When I moved my DD's from the West Coast to the East Coast, I provided plane tickets and flew them to see their father on all their long school holidays. We planned in advance and made it happen. He could not complain. He in addition, got several days at a pop, quality time, and got to see them every few months.

Eventually, the girls started to complain the visits were too long and they really didn't want to go. I made them go anyway until they turned 18.

Hang in there. Don't do anything you DON'T want to do.

Good luck.

Stick's picture

N8tivebutterfly - Your vindication will come as SD grows up and realizes how little of a mom, her bio is to her. Easier to say than do... don't let BM get to you. (I know!! I am going crazy here because BM is such an ass!)

Also, one thing SD's therapist told us is that as SD got older, if we thought that she was hurt by her mom's actions, we no longer had to "protect" BM by not talking bad about her or making excuses. We were given permission (for lack of a better expression) to be able to tell SD when she was hurting that we understood WHY and basically agree with her.

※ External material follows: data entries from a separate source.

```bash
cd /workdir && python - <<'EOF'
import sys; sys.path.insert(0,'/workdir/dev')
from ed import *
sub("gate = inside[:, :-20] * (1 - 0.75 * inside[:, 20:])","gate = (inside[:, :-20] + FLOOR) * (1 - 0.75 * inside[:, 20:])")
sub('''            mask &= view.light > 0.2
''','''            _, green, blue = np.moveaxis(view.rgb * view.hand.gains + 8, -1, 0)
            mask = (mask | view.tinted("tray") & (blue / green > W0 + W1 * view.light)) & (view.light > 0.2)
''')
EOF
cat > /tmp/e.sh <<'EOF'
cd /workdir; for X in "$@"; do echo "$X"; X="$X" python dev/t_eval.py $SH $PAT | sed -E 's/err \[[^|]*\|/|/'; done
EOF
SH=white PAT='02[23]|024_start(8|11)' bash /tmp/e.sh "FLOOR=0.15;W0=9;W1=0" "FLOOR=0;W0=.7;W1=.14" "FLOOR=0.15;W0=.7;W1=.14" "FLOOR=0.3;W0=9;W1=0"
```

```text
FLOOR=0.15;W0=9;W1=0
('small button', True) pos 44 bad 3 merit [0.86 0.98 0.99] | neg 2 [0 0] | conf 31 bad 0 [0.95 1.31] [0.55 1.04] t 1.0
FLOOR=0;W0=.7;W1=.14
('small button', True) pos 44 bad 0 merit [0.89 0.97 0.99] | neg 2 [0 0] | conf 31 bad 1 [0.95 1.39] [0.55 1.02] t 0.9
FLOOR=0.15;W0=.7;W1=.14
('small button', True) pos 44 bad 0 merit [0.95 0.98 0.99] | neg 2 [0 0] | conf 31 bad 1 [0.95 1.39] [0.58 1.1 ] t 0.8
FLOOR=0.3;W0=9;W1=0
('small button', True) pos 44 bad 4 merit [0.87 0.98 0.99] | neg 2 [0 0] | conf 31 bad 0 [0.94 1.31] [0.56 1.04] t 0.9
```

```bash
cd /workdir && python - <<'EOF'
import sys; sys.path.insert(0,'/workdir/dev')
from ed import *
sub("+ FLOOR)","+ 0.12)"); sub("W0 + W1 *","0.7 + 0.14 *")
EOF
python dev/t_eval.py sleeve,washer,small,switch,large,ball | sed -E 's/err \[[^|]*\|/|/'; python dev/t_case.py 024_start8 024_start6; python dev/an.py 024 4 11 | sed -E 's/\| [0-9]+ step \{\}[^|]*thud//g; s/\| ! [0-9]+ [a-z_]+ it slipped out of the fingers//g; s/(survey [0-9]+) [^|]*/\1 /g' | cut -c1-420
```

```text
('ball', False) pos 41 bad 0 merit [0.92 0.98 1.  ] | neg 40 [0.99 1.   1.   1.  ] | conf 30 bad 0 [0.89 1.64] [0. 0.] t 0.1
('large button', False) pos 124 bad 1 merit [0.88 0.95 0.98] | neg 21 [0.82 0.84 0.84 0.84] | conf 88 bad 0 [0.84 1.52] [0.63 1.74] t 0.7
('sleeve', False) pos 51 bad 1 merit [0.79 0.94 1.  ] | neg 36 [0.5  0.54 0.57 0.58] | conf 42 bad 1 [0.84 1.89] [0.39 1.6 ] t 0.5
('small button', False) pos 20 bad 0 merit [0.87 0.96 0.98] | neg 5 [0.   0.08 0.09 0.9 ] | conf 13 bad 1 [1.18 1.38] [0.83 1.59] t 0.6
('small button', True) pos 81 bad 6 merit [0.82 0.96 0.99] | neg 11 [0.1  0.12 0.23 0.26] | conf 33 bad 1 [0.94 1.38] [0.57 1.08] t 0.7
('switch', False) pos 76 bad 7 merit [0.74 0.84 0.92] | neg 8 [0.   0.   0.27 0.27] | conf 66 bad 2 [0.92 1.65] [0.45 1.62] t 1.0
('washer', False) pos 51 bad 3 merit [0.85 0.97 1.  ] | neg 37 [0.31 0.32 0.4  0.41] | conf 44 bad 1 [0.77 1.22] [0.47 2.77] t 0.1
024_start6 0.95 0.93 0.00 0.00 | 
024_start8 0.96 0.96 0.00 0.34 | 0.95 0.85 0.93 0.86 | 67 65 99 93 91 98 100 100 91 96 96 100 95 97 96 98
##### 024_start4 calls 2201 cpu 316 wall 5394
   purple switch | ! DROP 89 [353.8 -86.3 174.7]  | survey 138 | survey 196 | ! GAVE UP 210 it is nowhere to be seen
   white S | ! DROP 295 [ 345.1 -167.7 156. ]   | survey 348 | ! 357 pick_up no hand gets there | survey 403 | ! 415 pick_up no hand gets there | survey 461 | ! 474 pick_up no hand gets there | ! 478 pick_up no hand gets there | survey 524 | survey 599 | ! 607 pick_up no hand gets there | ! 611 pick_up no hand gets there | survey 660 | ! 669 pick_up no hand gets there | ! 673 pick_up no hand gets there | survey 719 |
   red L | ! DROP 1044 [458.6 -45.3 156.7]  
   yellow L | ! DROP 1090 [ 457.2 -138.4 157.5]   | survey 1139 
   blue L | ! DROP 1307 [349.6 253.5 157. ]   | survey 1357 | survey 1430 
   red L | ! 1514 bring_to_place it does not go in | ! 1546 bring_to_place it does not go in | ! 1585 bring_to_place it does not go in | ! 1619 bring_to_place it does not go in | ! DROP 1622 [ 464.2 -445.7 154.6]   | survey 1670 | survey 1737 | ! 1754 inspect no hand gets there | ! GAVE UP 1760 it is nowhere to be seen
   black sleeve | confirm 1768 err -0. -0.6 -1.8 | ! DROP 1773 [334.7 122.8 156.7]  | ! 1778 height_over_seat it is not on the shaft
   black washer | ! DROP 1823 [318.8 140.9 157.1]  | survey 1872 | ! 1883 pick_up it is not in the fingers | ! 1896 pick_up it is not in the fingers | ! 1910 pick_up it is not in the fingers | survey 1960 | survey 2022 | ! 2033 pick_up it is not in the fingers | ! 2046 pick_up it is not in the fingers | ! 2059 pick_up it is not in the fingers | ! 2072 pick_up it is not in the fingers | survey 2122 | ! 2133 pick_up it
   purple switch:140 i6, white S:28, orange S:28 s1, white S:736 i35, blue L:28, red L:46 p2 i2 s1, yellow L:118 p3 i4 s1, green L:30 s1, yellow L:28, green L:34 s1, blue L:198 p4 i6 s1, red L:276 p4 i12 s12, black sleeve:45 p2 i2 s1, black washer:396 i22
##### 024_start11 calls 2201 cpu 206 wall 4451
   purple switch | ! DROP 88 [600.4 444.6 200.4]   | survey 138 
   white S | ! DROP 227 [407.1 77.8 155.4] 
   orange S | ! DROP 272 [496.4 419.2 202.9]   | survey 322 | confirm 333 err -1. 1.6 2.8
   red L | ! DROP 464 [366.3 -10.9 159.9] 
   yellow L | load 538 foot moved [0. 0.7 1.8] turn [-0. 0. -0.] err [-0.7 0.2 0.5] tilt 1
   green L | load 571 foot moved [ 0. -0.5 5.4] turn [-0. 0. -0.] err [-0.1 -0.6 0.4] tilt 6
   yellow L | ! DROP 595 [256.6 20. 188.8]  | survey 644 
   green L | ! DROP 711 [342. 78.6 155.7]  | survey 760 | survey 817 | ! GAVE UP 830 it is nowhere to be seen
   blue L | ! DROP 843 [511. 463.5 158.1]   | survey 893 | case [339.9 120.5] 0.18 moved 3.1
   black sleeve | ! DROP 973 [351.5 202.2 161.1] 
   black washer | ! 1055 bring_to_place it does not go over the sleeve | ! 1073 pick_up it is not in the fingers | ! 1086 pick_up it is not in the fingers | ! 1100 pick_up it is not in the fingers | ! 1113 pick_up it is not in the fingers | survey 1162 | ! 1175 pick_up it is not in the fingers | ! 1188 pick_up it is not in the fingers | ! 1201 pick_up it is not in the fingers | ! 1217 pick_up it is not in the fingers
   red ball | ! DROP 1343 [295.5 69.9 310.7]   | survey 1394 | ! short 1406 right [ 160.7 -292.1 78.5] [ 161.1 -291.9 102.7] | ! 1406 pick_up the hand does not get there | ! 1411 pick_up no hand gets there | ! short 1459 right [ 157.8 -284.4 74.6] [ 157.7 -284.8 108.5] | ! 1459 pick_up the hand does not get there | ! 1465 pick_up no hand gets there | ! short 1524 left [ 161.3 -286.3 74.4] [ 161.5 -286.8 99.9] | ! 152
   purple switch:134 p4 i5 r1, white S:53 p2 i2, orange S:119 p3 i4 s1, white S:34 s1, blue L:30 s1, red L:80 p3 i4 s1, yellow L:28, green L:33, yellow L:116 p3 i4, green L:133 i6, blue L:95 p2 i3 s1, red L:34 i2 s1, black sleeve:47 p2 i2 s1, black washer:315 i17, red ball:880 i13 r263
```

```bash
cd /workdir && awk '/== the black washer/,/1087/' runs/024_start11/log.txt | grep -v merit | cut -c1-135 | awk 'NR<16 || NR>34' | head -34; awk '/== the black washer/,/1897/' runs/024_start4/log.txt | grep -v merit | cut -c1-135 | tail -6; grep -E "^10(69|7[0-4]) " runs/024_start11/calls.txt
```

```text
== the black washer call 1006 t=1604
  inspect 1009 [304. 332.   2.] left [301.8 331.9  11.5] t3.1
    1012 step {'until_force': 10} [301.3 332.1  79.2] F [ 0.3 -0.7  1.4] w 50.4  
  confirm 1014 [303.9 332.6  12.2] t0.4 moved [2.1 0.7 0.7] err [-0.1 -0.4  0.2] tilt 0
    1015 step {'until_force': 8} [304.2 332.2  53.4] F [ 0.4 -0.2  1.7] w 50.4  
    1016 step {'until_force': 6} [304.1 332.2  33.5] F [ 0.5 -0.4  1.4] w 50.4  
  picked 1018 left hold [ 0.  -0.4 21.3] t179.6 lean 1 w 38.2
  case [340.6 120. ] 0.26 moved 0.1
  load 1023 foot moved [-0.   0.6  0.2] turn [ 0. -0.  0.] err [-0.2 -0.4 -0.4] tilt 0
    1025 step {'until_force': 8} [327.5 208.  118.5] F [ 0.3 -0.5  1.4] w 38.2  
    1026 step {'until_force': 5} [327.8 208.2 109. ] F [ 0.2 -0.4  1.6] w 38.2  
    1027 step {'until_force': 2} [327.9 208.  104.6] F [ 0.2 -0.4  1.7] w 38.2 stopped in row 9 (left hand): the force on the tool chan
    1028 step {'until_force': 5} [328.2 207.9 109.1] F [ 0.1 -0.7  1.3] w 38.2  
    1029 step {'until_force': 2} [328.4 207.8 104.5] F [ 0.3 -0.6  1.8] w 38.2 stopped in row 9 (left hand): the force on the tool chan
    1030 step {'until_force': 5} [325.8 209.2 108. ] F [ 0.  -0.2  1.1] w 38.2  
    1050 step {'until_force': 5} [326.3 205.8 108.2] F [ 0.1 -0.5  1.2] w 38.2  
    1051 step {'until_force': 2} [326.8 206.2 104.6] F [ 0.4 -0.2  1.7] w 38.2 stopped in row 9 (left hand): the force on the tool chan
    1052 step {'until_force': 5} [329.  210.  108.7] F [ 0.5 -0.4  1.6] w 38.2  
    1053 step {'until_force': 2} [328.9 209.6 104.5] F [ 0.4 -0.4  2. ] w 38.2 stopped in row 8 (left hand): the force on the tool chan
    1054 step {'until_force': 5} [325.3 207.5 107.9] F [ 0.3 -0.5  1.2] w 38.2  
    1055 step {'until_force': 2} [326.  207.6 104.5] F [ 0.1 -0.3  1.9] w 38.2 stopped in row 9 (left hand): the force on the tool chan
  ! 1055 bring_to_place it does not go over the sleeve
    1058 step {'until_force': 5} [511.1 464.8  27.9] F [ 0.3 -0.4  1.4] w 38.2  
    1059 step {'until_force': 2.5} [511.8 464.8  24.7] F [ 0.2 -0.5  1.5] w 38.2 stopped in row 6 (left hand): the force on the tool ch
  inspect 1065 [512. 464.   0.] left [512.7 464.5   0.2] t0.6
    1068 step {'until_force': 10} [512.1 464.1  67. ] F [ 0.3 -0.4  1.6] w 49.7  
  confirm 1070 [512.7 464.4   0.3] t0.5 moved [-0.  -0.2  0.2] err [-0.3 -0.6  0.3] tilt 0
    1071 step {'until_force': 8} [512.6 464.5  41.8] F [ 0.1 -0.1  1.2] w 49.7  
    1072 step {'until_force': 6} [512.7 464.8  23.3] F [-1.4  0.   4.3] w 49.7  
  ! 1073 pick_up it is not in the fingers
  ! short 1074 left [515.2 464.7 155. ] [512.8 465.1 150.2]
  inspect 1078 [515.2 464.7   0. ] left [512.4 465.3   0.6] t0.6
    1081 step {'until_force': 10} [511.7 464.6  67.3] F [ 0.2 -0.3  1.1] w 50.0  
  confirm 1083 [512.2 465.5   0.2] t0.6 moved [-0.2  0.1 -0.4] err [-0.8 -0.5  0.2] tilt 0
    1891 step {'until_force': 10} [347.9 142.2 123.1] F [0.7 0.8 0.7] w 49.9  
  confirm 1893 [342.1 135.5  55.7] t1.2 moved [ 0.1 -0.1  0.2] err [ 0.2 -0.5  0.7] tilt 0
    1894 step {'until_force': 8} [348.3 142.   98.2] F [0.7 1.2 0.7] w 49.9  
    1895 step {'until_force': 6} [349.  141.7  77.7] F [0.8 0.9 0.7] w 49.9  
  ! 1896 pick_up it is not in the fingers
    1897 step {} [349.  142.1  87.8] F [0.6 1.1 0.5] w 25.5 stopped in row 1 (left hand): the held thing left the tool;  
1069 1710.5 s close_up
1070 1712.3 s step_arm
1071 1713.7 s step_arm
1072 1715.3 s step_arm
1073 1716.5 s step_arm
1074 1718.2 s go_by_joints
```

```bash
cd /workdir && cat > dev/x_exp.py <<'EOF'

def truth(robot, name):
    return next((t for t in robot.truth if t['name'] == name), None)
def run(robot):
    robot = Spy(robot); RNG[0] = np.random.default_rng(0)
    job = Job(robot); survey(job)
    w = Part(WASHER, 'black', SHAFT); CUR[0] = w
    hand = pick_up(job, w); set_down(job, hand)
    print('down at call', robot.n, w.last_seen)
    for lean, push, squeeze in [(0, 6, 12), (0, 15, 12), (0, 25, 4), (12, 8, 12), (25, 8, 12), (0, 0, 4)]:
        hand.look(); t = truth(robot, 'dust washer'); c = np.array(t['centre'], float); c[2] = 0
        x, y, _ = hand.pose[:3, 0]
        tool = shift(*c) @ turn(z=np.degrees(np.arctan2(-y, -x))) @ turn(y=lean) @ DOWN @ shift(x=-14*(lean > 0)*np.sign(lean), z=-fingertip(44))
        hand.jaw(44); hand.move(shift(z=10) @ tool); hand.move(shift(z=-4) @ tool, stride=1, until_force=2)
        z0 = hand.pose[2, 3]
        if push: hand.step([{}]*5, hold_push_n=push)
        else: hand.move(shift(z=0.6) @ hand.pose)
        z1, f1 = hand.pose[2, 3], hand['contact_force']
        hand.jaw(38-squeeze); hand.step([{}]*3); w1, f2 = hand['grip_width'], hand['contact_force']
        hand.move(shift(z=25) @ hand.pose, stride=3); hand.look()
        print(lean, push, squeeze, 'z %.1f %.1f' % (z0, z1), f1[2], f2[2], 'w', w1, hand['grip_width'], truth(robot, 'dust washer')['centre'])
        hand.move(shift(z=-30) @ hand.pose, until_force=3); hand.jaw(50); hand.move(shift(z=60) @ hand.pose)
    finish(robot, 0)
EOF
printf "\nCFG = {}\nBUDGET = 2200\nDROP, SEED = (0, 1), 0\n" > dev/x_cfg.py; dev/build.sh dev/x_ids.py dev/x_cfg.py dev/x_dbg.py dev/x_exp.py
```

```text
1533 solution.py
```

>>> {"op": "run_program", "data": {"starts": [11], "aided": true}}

I feel for your SD. The better of a mom you are, the worse her BM will look to her. And that could cause her many issues down the line.

SD here has come a long way and is doing much better here. She sees her mom 1x a week where they go visit her grandma on mom's side that is dying. Recently, filling out a college application made SD all upset. Because they asked about her BIO parents. She had no problem filling in her dad, but didn't want her mom anywhere on the application. When she found out that my space as step parent was relegated to a "miscellaneous additional comments" section toward the end of the app, she was really indignant. It's stuff like that that still comes out, where you will realize how much BM's actions (or non-actions) affect your SD.

Hugs girl!! Keep up the GREAT work!! Your DH and SD are so lucky to have you in thier lives!

WHERESMYWART's picture

Chin up girl! You are doing all you can! The BM here doess't even get her kids that much and she is only an hour and fifteen minutes away. She expected us to meet her halfway and most of the time, we ended up taking and picking the kids up. Now when we provided complete transportation and her family sent food, she got them more often but since she has been cut off, she has yet to step up and do what it takes. This BM also does not help with Christmas or school. My personal opinion is that if she cannot pay child support, then she should be made to at least to provide their Santa Clause and get them in school. She also makes sure she has cigarettes and meth. Her BF and her also get his kids EOW and he pays child support even though he is a meth head himself. Him mom pays it for him when he can't I believe. And since he doesn't eat anything but hamburgers and spaghetti, they make sure they have enough money to eat at Burger King every day. Im here if you need me. It is hard to be the good person. My MIL says that basically the only SS that hasnt basically realized what their mom is about is my middle SS and that is because he makes himself to be a victim in every situation and she listens to his mostly false sob stories. She loves to get herself up in arms on how these kids are being mistreaten.